“姑娘,有人找您。”
鄭綰看向門口,將躺在地上的琴用腳適當的踢進桌子下麵,桌上的布將剛剛窒息的氣氛很好的掩飾。又將發簪插在頭上,才緩緩走向房門,終究還是來了。
小二以為裏麵沒有聽見,想要再次敲門的手停在半空,看著鄭綰喉結不由自主的動了動,直到旁邊的男子投來殺人的目光,他才想起來問:“姑娘,您看看,這是您要等的客人嗎?如果不是,小的幫你打發走。”
鄭綰還是不習慣別人對自己好,想要和小二說聲謝謝終究沒有說出口,隻當是他多管閑事了,擺擺手示意他下去。關上門,看著已然走進屋的男子,雖說穿著的還是那年一般無二的紫衣,但是臉上早已沒了那時的稚氣。英挺的劍眉配上淩厲的眼神,渾身散發著不可抗拒的氣息。
回身,猛然將門打開,小二冷不防的一個趔趄,訕訕而笑,在屋內兩個人充滿危險的眼神中敗下陣來,匆匆跑下樓,再也沒了偷聽的想法。
“你真的是鄭綰?”男子一步一步走近她,一雙眼睛亦是死死盯著她,隻有心中無愧的人才敢這般直視他人吧。
本以為他已經忘了那片冬青林,一個連真正的名字都不願告知的人,她怎麼奢望他還會記得當年那個陪他躲難的女孩,更何況,他還是天下唯我獨尊的帝王。
鄭綰沒有正麵回答他的問題,看著桌上的樹枝,心中略過一抹憂傷:“聽人說,如果某一天有一個人突然想起我,其實我已經被遺忘了。”
那是一根冬青樹枝,她們兩個人在躲避追殺時萬宗被冬青樹枝刮傷,血擦在上麵,她也不知道當時自己為什麼會義無反顧的折下,甚至這一留便是五年。不過,看來,當初的舉動是多麼的明智,如若不是她拿著樹枝在京城引起他的注意,隻怕他早已遺忘。

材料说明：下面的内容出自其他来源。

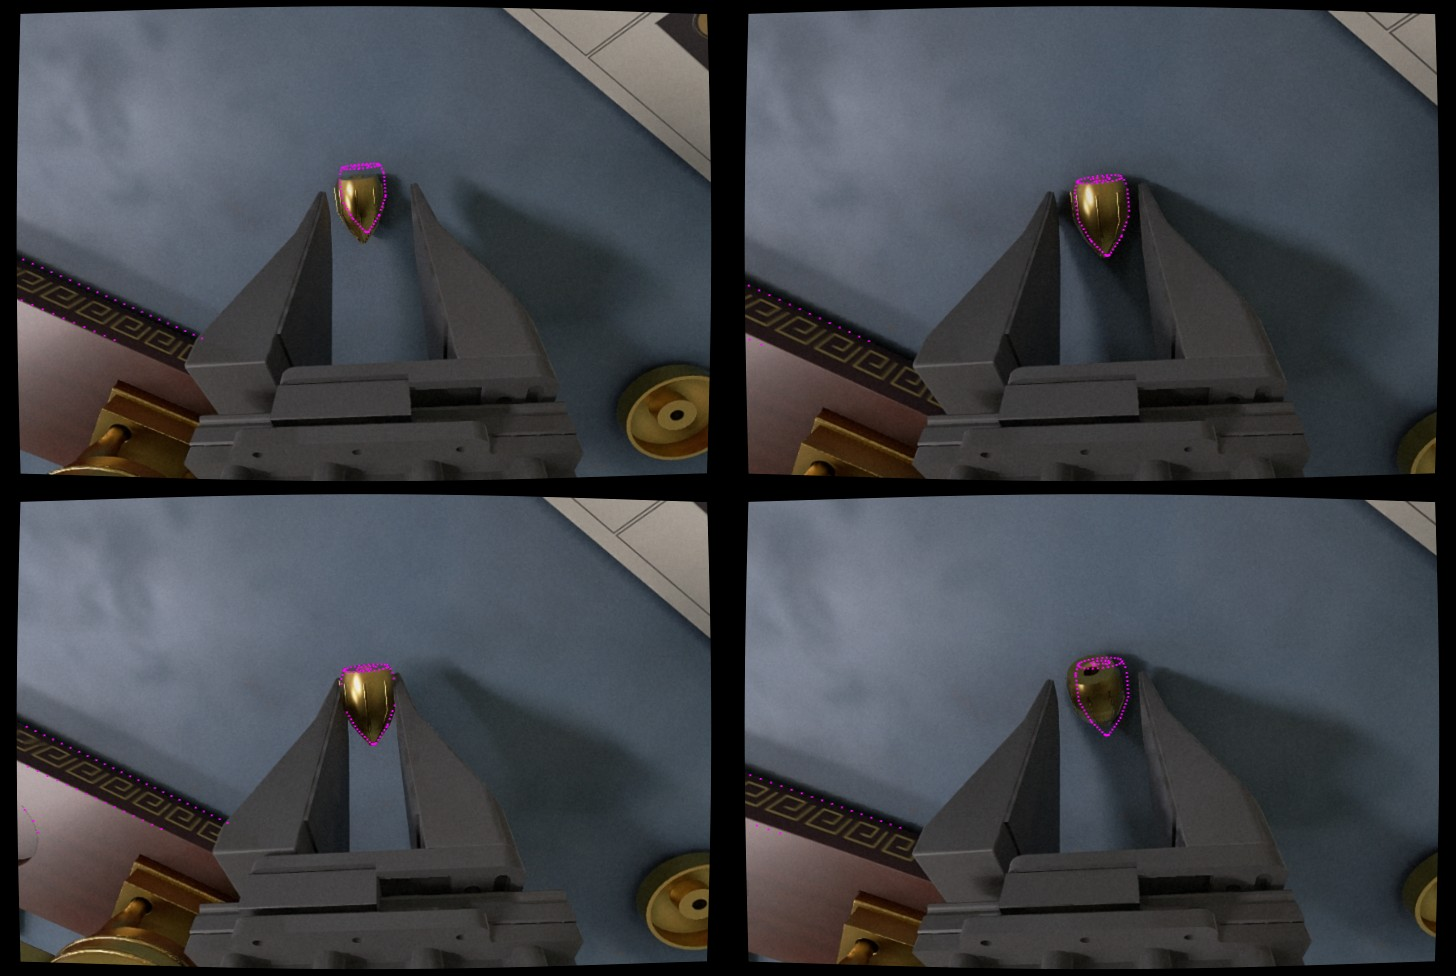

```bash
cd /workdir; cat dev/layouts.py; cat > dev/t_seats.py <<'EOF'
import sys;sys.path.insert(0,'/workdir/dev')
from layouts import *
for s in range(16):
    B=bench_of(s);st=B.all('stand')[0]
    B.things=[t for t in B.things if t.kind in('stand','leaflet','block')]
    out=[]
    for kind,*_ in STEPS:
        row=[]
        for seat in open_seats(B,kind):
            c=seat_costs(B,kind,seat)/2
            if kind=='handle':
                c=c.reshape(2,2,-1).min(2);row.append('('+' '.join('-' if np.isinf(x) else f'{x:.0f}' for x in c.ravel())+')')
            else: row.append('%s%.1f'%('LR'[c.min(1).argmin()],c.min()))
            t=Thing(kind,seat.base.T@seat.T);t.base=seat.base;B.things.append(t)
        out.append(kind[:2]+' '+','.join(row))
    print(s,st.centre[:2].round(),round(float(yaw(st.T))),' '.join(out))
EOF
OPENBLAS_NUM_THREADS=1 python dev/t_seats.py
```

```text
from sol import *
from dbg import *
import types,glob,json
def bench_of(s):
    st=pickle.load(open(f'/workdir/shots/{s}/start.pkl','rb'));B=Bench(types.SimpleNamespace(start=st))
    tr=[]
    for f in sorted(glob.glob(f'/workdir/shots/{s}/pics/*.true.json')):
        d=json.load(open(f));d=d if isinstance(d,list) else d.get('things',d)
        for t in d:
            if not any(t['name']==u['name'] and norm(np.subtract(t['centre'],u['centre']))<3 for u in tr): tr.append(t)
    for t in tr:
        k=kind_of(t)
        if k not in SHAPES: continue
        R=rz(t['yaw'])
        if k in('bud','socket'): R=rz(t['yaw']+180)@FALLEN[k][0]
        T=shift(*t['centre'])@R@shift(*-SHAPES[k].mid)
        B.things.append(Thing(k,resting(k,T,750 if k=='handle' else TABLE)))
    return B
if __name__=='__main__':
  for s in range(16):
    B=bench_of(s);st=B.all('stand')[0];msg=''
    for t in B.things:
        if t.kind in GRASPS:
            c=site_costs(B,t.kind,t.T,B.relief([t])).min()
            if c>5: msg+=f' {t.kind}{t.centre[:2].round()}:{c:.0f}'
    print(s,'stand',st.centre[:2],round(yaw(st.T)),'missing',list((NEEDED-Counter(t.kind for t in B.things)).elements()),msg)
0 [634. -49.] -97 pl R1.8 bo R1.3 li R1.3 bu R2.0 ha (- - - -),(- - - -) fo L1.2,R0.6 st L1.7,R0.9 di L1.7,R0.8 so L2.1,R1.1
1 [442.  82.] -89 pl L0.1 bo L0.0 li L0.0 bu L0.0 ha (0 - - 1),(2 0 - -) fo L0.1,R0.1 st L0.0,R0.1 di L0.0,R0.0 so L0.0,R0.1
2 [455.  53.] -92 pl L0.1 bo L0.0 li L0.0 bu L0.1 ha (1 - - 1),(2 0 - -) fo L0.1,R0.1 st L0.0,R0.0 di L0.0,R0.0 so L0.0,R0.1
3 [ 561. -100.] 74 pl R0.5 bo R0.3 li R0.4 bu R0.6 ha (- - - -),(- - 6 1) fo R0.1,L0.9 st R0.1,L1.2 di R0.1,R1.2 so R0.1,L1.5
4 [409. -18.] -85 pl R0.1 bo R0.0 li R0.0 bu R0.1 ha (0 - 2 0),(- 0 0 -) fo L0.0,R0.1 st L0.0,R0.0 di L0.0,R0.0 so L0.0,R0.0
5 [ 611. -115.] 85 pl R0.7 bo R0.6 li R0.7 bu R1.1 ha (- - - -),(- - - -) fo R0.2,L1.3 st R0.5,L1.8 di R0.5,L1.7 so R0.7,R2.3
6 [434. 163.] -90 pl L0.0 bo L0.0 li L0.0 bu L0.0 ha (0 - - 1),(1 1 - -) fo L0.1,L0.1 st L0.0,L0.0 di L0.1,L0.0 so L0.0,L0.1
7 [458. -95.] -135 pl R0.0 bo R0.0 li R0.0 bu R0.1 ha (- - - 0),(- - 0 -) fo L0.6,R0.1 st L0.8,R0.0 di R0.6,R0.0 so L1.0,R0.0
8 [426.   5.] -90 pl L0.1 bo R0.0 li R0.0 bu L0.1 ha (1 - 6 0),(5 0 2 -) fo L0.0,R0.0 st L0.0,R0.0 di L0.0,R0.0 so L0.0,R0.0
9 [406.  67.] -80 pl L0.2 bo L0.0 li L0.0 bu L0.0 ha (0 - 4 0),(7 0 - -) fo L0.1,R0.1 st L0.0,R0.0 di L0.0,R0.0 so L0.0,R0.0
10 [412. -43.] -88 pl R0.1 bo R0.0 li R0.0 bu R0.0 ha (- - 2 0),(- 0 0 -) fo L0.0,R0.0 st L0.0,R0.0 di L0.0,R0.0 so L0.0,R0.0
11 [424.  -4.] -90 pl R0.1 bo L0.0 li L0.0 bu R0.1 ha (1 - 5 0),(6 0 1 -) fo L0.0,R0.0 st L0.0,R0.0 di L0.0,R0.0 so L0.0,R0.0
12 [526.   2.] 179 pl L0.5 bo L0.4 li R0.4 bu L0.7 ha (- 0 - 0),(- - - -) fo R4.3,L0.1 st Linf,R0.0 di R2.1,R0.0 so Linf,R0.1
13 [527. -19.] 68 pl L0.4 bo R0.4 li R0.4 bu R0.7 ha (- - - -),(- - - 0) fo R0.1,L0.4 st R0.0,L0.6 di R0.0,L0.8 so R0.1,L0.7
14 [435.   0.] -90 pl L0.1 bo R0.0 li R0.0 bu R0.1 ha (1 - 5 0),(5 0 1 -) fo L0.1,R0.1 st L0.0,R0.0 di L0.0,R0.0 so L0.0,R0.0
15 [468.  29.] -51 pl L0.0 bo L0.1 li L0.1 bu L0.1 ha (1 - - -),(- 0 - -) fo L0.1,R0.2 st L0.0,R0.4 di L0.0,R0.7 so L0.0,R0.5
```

萬宗自然也記得,否則也不會來,他微微蹙眉:“我派人找了你好久,可是無論如何都沒有消息,你就像消失了一樣”看不出是欣喜還是悲傷。
原來他找過!鄭綰盯著他的眼睛,生怕會發現一絲閃躲。
萬宗看向她的目光變得炙熱,上前一把將她抱在懷中,一如那年大火之中,她緊緊抱著他。時隔五年,希望一切都還來得及。
鄭綰感受著朱翊鈞胸膛的溫暖,她本以為至少要在他看冬青樹枝時下手,沒想到他這麼快便給了自己刺殺的機會,如果主人知道她將仇人手刃,會不會高興一點?會不會喜歡她再多一點?一定會的。她還記得無意中聽到這個消息時他的語氣,比五年前對她發火時還要憤怒,那是恨意吧,雖沒有清楚原因,但是仇人不會錯就對了。
是現在,就是現在。悄悄將發簪拿下,手竟然有些顫抖。畢竟他既然來了,說明他終究還是記得她,她應該高興的。
輕輕道:“萬宗。”感受著朱翊鈞將她抱緊,對不起,這是最後一次這樣叫你。
“彭~”門被撞開,鄭綰下意識的轉過身......
發簪落......
低下頭,一把劍紮進她的身體,衣服瞬間紅的更加妖嬈,她怎麼忘了,他是皇帝,又怎麼會孤身來見她呢。